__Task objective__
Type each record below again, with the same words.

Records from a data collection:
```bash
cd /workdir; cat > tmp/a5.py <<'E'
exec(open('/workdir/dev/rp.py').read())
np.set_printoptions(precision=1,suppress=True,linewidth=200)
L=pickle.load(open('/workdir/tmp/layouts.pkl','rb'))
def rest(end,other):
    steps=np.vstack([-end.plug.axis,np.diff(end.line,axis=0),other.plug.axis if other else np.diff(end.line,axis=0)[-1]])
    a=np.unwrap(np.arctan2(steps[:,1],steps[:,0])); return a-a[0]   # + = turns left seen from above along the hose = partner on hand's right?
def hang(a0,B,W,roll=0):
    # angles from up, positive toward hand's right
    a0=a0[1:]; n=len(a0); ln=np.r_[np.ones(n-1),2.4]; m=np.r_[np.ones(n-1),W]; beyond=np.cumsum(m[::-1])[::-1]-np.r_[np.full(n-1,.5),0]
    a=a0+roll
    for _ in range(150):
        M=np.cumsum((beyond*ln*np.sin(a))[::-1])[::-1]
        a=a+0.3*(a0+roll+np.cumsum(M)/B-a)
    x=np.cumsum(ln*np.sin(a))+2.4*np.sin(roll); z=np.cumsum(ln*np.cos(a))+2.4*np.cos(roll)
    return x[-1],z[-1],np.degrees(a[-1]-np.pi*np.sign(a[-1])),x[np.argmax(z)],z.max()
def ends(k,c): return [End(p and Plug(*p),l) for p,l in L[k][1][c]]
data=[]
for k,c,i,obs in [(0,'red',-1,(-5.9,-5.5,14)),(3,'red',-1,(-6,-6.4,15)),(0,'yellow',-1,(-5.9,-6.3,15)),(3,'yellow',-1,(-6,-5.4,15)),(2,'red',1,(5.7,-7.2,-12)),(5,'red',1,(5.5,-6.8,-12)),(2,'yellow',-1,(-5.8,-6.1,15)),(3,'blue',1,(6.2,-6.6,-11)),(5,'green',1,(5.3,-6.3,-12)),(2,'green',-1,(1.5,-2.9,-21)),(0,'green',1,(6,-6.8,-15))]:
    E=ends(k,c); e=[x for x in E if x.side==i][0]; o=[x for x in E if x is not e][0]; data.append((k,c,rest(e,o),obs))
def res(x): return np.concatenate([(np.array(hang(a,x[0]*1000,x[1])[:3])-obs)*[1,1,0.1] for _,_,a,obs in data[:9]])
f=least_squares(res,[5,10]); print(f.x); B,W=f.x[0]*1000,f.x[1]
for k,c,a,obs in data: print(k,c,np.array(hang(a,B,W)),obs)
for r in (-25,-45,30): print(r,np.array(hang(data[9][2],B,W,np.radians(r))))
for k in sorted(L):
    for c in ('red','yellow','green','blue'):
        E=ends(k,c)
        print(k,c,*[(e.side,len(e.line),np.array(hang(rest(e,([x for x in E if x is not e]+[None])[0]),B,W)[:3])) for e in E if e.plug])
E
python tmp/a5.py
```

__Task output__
```bash
cd /workdir; cat > tmp/a5.py <<'E'
exec(open('/workdir/dev/rp.py').read())
np.set_printoptions(precision=1,suppress=True,linewidth=200)
L=pickle.load(open('/workdir/tmp/layouts.pkl','rb'))
def rest(end,other):
    steps=np.vstack([-end.plug.axis,np.diff(end.line,axis=0),other.plug.axis if other else np.diff(end.line,axis=0)[-1]])
    a=np.unwrap(np.arctan2(steps[:,1],steps[:,0])); return a-a[0]   # + = turns left seen from above along the hose = partner on hand's right?
def hang(a0,B,W,roll=0):
    # angles from up, positive toward hand's right
    a0=a0[1:]; n=len(a0); ln=np.r_[np.ones(n-1),2.4]; m=np.r_[np.ones(n-1),W]; beyond=np.cumsum(m[::-1])[::-1]-np.r_[np.full(n-1,.5),0]
    a=a0+roll
    for _ in range(150):
        M=np.cumsum((beyond*ln*np.sin(a))[::-1])[::-1]
        a=a+0.3*(a0+roll+np.cumsum(M)/B-a)
    x=np.cumsum(ln*np.sin(a))+2.4*np.sin(roll); z=np.cumsum(ln*np.cos(a))+2.4*np.cos(roll)
    return x[-1],z[-1],np.degrees(a[-1]-np.pi*np.sign(a[-1])),x[np.argmax(z)],z.max()
def ends(k,c): return [End(p and Plug(*p),l) for p,l in L[k][1][c]]
data=[]
for k,c,i,obs in [(0,'red',-1,(-5.9,-5.5,14)),(3,'red',-1,(-6,-6.4,15)),(0,'yellow',-1,(-5.9,-6.3,15)),(3,'yellow',-1,(-6,-5.4,15)),(2,'red',1,(5.7,-7.2,-12)),(5,'red',1,(5.5,-6.8,-12)),(2,'yellow',-1,(-5.8,-6.1,15)),(3,'blue',1,(6.2,-6.6,-11)),(5,'green',1,(5.3,-6.3,-12)),(2,'green',-1,(1.5,-2.9,-21)),(0,'green',1,(6,-6.8,-15))]:
    E=ends(k,c); e=[x for x in E if x.side==i][0]; o=[x for x in E if x is not e][0]; data.append((k,c,rest(e,o),obs))
def res(x): return np.concatenate([(np.array(hang(a,x[0]*1000,x[1])[:3])-obs)*[1,1,0.1] for _,_,a,obs in data[:9]])
f=least_squares(res,[5,10]); print(f.x); B,W=f.x[0]*1000,f.x[1]
for k,c,a,obs in data: print(k,c,np.array(hang(a,B,W)),obs)
for r in (-25,-45,30): print(r,np.array(hang(data[9][2],B,W,np.radians(r))))
for k in sorted(L):
    for c in ('red','yellow','green','blue'):
        E=ends(k,c)
        print(k,c,*[(e.side,len(e.line),np.array(hang(rest(e,([x for x in E if x is not e]+[None])[0]),B,W)[:3])) for e in E if e.plug])
E
python tmp/a5.py
```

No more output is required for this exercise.